Comments: The first question asks for a weaker version of Chvátal's Conjecture, since I=I(∅). In general, F(∅) and F([n]) are F itself and the family of complements of members of F. If at least one of these always has the star property, then the Erdős-Ko-Rado Theorem [EKR] follows.
Given F, one can ask what properties H(F) must have, where H(F)={B⊆[n]: F(B) has the star property}. Question 2 asks whether H(I) is nonempty when I is an ideal. Unfortunately, it need not hold that H(I) is an ideal whenever I is an ideal, even when I is required to contain all singletons. For example, with n=4, let I consist of all subsets of [3] plus all sets of size at most 2 containing the element 4. Now I(123) does not have the star property but I(1234) does.
Question 3: (Snevily) A family is star-perfect if every translate has the star property. Which families (or which ideals) are star-perfect? If a family F is star-perfect, must it also be true that the family of subsets of [n] not in F is star-perfect?

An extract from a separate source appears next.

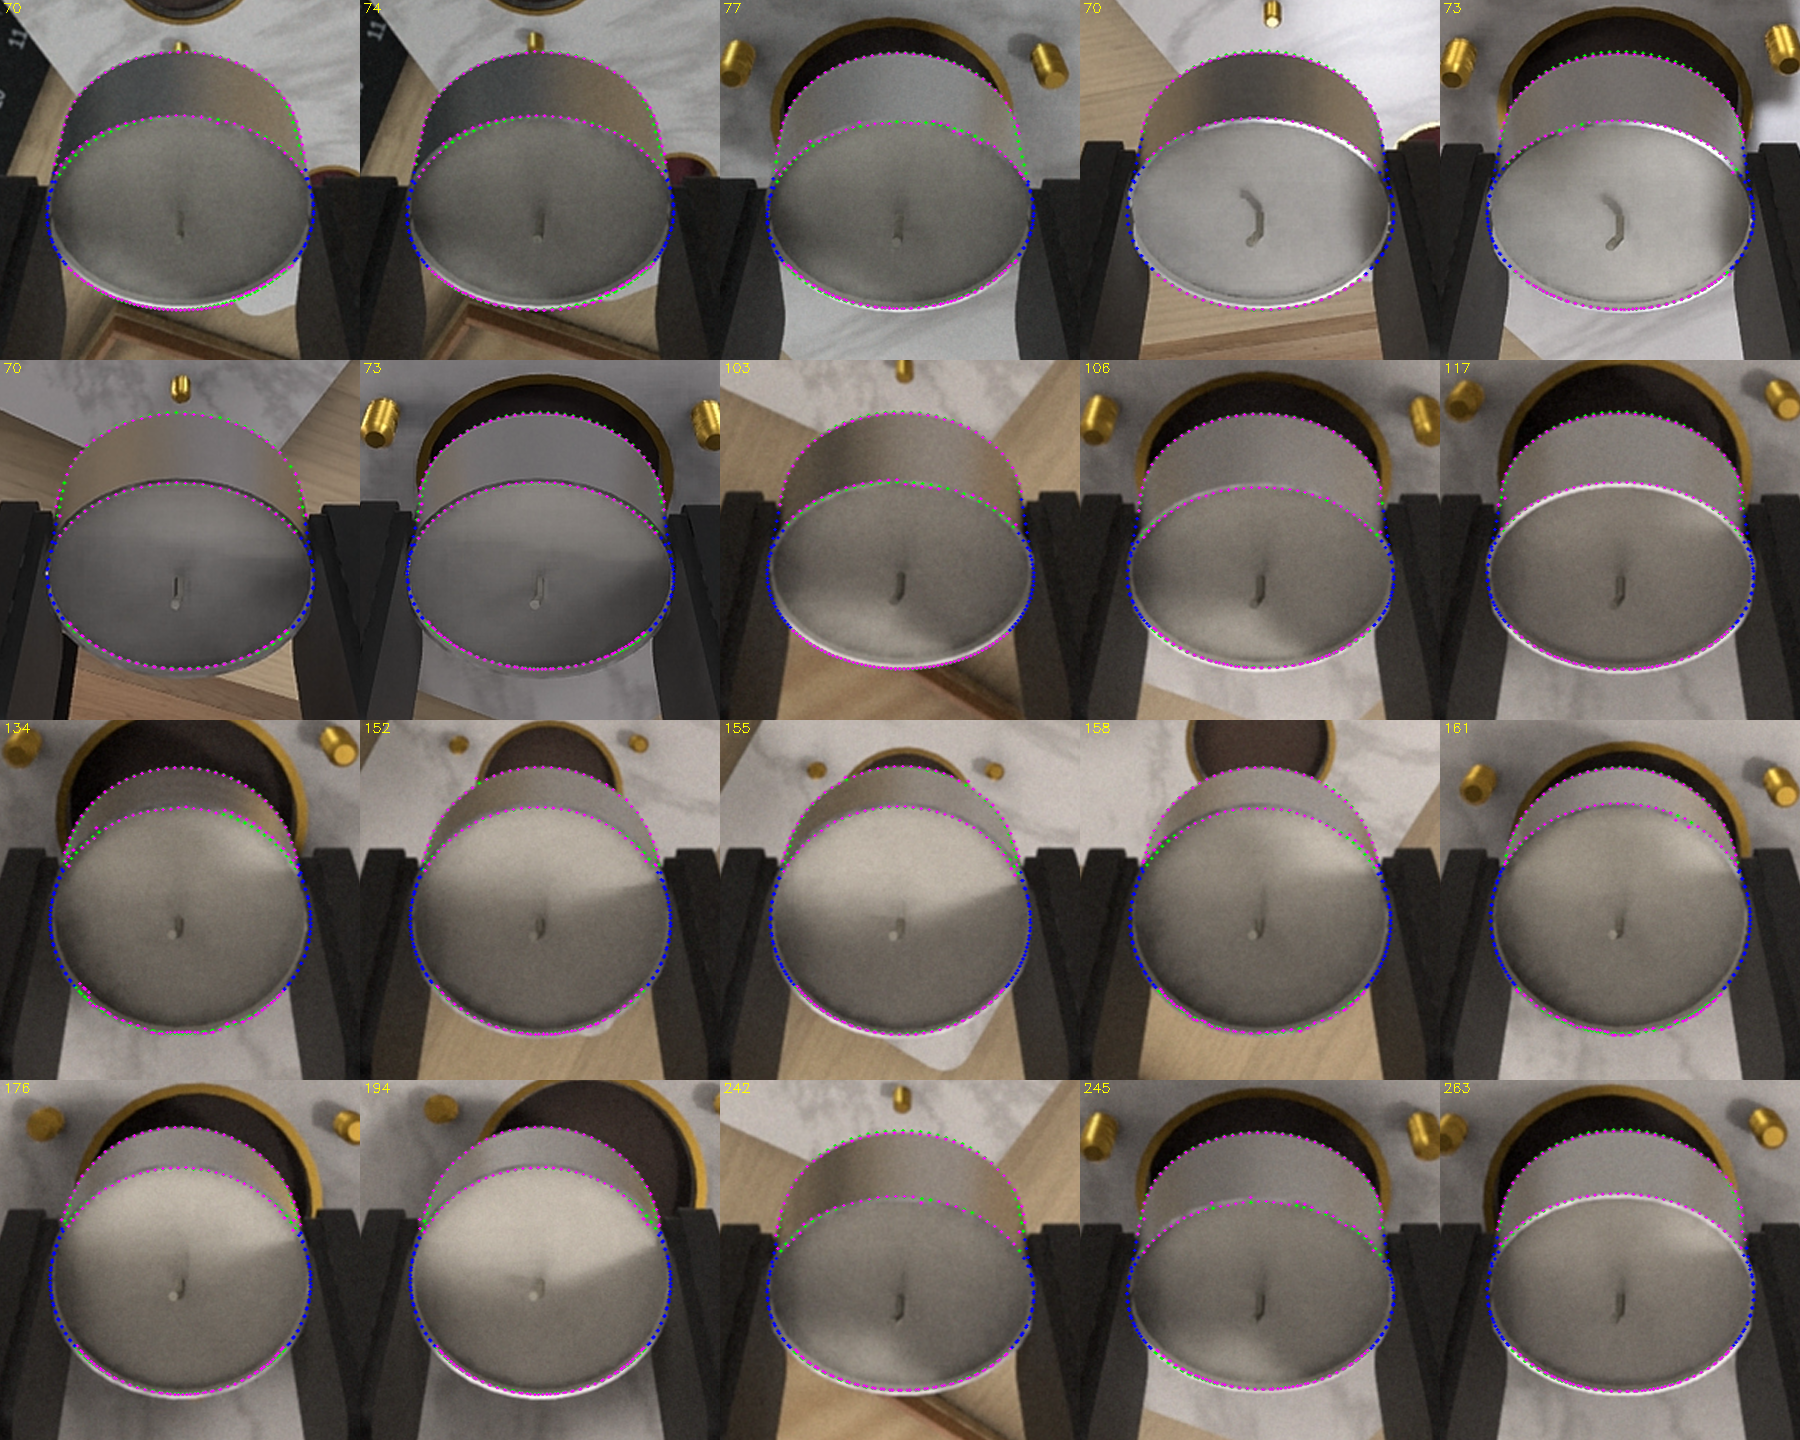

Comments: Let F be complement-partitionable if it can be partitioned into pairs of complementary sets. Since each complementary pair contributes at most once to an intersecting family, and for any element of [n] one member of the pair contains it, every complement-partitionable family has the star property. Also, every translate of a complement-partitionable family is complement-partitionable, since translating by an element just moves the element from one member of a complementary pair to the other. Hence "complement-partitionable" is a sufficient condition for F to be star-perfect. The complement of a complement-partitionable family is also complement-partitionable.
Trivially, families of size 1 are star-perfect, since translation does not change the size of a family (this is one motivation for using the term "translate"). Similarly, families of size 2 are star-perfect. Another example of a star-perfect family is the ideal of all sets omitting the element 1. Translation by a set not containing 1 does not change the family, and translation by a set containing 1 turns it into a star. Is I star-perfect when I is the ideal consisting of all sets of size at most k, where k<n/2?
Question 4: (Snevily) Which families (or which ideals) have the fewest translates satisfying the star property? Do at least half the translates always have the star property? Letting ^ denote the set complementation operator, is it always true that I(B) or I(B^) has the star property when I is an ideal?
Comments: Paul Wenger showed that the translate of an ideal I by a set B is an ideal if and only if B is contained in every maximal element of I.
Finally, we remark that Snevily showed that if I is an ideal, then every translate of I by a nonempty set B contains a star at least as large as the largest intersecting family in I. The reason is the theorem of Berge [B], which showed that every ideal I can be partitioned into pairs of disjoint sets (with ∅ left over when |I| is odd). This is a weaker condition than complement-partitionable. We conclude that the maximum intersecting family in I has size at most |I|/2, and every element lies in at most half of the members of I, but then in every translation I(B), the elements of B occur in at least half of the members.
References:
[B] Berge, C.; A theorem related to the Chvátal conjecture. Proceedings
of the Fifth British Combinatorial Conference (Univ. Aberdeen, Aberdeen, 1975),
pp. 35-40. Congressus Numerantium, No. XV, Utilitas Math., Winnipeg, Man., 1976.
[C] Chvátal, V.; Intersecting families of edges in hypergraphs having the
hereditary property. Hypergraph Seminar (Proc. First Working Sem., Ohio State
Univ., Columbus, Ohio, 1972; dedicated to Arnold Ross), pp. 61--66. Lecture
Notes in Math., Vol. 411, Springer, Berlin, 1974.
[EKR] Erdős, P.; Ko, Chao; Rado, R.
Intersection theorems for systems of finite sets.
Quart. J. Math. Oxford Ser. (2) 12 1961 313-320.
[S] Snevily, Hunter; A new result on Chvátal's conjecture.
J. Combin. Theory Ser. A 61 (1992), no. 1, 137--141.